Scheme for the synthesis of zinc oxide by atomic layer deposition (ALD). (1) Diethylzinc (DEZ) pulse injection, (2) chemisorption of DEZ upon the Si wafer surface, (3) purge of unreacted DEZ and by-products, (4) H₂O pulse injection, (5) reaction of water with absorbed DEZ, and (6) purge of excess H₂O and by-products.

The decoration of an anodized TiO₂ array with ZnO nanoparticles has also been performed by sol–gel⁵⁵, thermal decomposition³⁷, electrodeposition³⁸, or ALD methods⁵⁶. All these titania nanotubes rely on TiO₂–anatase nanostructures where the growth of ZnO ALD is mainly induced by the surface population of OH groups. There are also the so-called hydrothermal TiO₂ nanotubes (HTNT) prepared for the first time by Kasuga et al. in the late 1990s, that are structurally and morphologically different from anatase nanotubes⁵⁷. HTNTs are multi-walled and open-ended tubular structures formed by winding sheets of hydrogen titanate H₂Ti₃O₇⁵⁸ whose Ti–O lattice is more like metastable TiO₂ (B) than anatase⁵⁹. The laminar structure together with the richness of nucleophilic centers distributed hierarchically on the surface, internal cavity and interlaminar spaces within the walls of the HTNT makes them a complex but interesting scaffold for the nucleation of ZnO until now unexplored.
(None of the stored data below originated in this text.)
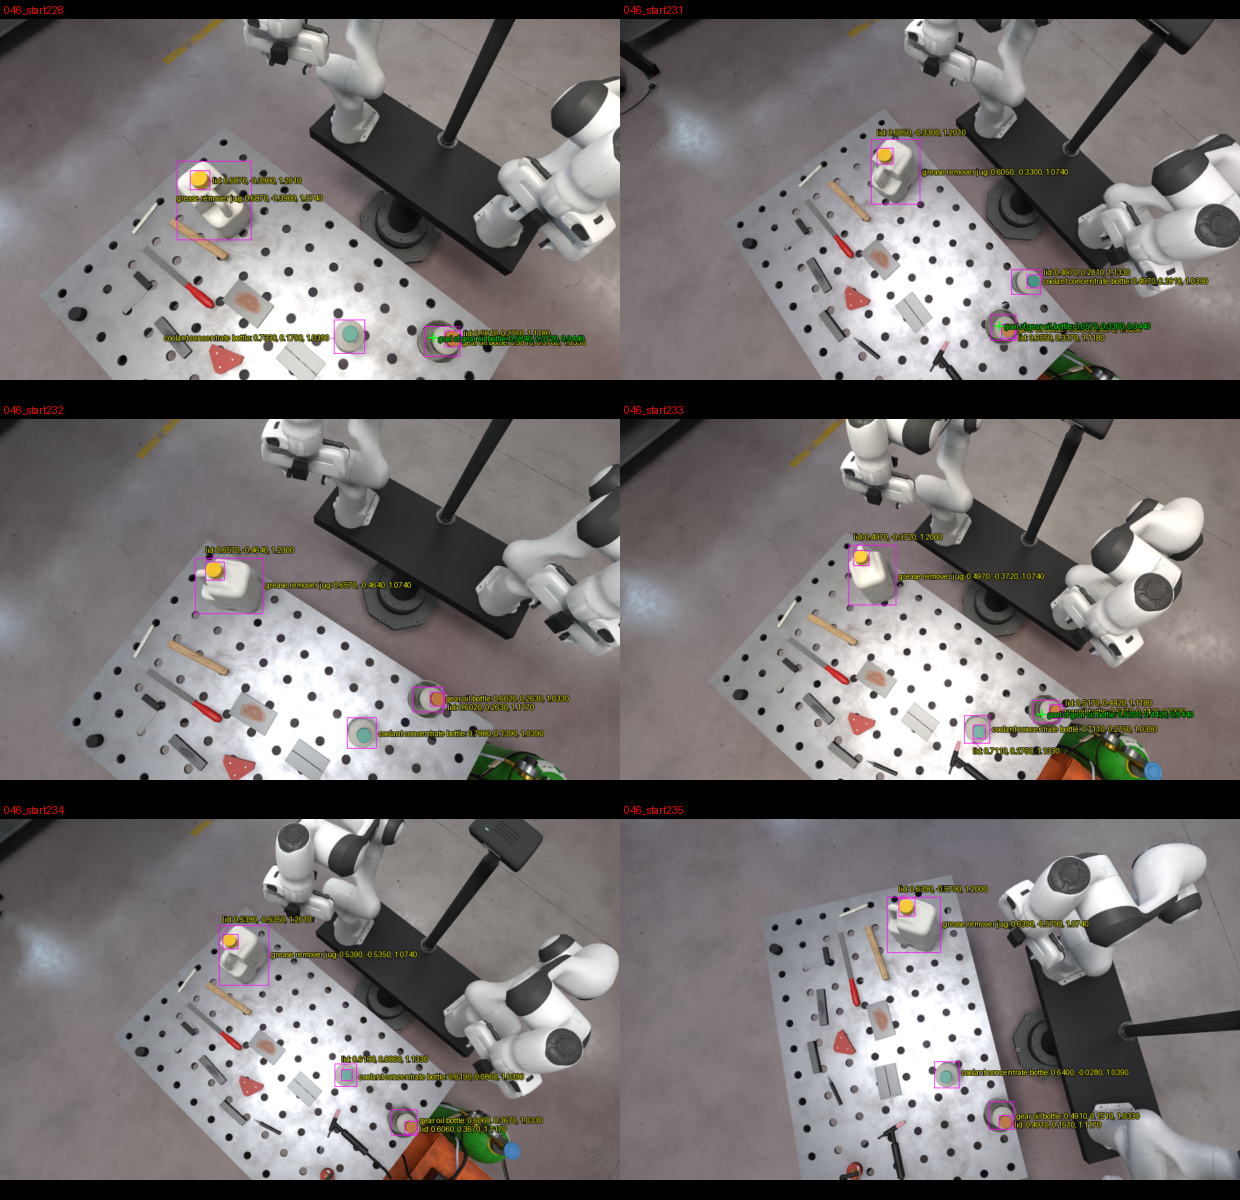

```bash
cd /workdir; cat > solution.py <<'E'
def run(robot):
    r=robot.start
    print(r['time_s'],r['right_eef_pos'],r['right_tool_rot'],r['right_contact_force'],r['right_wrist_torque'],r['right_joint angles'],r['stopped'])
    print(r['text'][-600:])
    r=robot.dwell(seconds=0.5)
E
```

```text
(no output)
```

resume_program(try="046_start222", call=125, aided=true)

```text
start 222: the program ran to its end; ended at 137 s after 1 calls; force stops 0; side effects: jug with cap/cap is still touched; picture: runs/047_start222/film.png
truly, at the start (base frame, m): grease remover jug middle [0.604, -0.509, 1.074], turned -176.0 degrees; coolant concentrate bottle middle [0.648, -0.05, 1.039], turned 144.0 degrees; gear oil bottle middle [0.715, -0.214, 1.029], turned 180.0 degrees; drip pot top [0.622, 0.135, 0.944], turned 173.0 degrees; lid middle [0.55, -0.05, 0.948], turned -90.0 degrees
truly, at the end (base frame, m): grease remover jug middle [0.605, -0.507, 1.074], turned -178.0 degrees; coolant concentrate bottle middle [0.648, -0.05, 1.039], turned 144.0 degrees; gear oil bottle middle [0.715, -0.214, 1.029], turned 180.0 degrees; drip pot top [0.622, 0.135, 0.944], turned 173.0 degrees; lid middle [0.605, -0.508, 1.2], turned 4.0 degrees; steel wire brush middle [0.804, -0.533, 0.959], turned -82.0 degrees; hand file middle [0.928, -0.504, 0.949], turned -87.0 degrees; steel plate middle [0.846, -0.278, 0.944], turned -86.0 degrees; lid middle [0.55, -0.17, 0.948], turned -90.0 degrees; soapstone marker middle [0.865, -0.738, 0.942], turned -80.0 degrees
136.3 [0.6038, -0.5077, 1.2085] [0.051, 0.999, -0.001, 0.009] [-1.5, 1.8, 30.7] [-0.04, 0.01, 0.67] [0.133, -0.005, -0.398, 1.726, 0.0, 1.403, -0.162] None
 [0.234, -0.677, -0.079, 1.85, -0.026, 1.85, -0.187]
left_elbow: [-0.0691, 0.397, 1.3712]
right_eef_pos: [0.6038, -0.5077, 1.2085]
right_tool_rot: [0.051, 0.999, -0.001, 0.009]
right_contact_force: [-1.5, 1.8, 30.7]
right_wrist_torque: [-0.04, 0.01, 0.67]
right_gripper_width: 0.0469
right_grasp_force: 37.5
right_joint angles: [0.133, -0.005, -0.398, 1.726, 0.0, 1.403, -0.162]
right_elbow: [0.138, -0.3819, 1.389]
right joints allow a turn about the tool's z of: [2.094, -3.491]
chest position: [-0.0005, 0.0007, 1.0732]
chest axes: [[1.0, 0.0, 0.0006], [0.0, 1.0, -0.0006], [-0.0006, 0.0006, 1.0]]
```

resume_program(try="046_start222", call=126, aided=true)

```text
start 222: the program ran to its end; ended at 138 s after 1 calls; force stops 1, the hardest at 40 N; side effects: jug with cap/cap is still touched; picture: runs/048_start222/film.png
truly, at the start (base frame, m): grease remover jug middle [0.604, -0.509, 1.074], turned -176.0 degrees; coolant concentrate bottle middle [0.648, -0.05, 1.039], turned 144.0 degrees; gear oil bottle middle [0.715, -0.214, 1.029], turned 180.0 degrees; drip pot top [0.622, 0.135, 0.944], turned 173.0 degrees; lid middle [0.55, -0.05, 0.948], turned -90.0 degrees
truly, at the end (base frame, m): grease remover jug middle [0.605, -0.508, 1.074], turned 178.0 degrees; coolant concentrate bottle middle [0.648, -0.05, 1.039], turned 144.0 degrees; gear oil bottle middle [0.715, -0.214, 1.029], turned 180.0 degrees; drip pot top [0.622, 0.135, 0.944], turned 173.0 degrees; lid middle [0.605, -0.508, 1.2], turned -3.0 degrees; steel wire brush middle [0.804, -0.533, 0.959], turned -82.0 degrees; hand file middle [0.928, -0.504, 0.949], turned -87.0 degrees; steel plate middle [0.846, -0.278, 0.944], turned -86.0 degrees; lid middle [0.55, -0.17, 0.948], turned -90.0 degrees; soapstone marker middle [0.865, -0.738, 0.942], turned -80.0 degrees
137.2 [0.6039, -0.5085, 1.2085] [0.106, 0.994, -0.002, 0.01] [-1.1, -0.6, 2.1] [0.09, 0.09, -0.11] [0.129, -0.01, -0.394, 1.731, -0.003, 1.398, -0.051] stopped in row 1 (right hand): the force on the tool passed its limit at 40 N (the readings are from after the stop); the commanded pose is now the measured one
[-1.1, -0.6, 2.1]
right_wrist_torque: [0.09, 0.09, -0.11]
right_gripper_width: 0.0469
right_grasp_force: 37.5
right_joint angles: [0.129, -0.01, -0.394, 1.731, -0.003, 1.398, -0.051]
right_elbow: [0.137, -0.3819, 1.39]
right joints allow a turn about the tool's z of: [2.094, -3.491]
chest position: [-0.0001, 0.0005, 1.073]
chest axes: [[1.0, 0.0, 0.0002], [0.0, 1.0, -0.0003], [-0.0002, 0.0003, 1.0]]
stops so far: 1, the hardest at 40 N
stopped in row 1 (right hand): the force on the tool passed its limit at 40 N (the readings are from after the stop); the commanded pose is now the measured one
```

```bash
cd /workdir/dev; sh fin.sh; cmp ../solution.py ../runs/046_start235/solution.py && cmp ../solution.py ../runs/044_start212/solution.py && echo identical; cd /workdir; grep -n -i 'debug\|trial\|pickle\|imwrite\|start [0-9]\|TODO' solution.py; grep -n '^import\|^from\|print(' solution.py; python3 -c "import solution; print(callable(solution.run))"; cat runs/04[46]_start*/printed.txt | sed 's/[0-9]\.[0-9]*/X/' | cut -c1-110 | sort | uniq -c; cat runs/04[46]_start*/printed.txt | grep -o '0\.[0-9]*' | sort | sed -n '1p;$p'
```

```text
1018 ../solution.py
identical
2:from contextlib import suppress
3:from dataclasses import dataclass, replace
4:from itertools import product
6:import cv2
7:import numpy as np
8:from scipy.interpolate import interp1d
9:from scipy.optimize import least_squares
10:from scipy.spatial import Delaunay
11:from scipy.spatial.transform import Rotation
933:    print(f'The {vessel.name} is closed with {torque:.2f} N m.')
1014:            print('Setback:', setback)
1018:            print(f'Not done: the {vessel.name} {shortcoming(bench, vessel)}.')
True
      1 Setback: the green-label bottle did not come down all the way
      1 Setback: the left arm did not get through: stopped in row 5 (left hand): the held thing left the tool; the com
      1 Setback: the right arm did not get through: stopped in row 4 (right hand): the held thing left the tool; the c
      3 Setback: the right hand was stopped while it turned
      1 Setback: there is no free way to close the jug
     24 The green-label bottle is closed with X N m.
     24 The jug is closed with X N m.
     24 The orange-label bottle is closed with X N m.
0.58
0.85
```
In this paper, we explore the potential of ALD techniques for the development of new tailor-made semiconductor metal oxide composites based on ZnO and H₂Ti₃O₇ nanotubes. Specifically, we investigate the deposition of ZnO on multi-wall H₂Ti₃O₇ nanotubes (sample T1) using two different ALD approaches: VPM using diethylzinc (Zn(C₂H₅)₂, DEZ) as a unique ALD precursor (sample T2) and MPI of H₂Ti₃O₇ using DEZ and water as ALD precursors (sample T3).

Results and discussion

Characterization of H₂Ti₂O₇ NTs

The transmission electron microscopy (TEM) micrograph in Fig. 2a shows that T1 is composed of fiber-shaped particles with very large aspect ratios, while Fig. 2b,c shows some higher magnification transmission electron microscopy (TEM) micrographs typical of the nanotubes used for this study. The sample was entirely composed of multi-wall, open-ended nanotubes with lengths and outer diameters of ca 200 nm and 10.4 ± 1.8 nm on average, respectively. The tubes walls with thicknesses of about 3.3 nm generally consisted of 3–6 concentric sheets defining interlaminar spaces of about 0.80 ± 0.07 nm (Table 1), in line with earlier reports^58,60. Figure 2c shows a set of side-by-side tubes with walls (A) ~ 5 nm wide, composed of 6 layers and interlamellar spaces (B) of ~ 0.70 nm on average. The Fourier transform (FFT) from the tube-wall (shown in the inset) confirms its laminar structure and the already mentioned spacings. The composition of the compound was deduced from elemental thermogravimetric (TG) and energy dispersive X-ray (EDX) analysis (see Fig. 2d and Figure S1 in electronic supplementary information (ESI)) of the product corresponds approximately to a stoichiometry of H₂Ti₃O₇·3.14H₂O, contaminated by a small amount of C and N, probably arising from the surfactant, and by un-exchanged Na ions.

Figure 2

taken from the area of the tube only marked by the blue box. A more detailed analysis of the TEM micrographs (Figure S2 in ESI) showed tubular cavities with diameters in the range of 9–11 nm as well as difference in thicknesses of opposite walls of the tubes). (d) Thermogravimetric analysis of T1.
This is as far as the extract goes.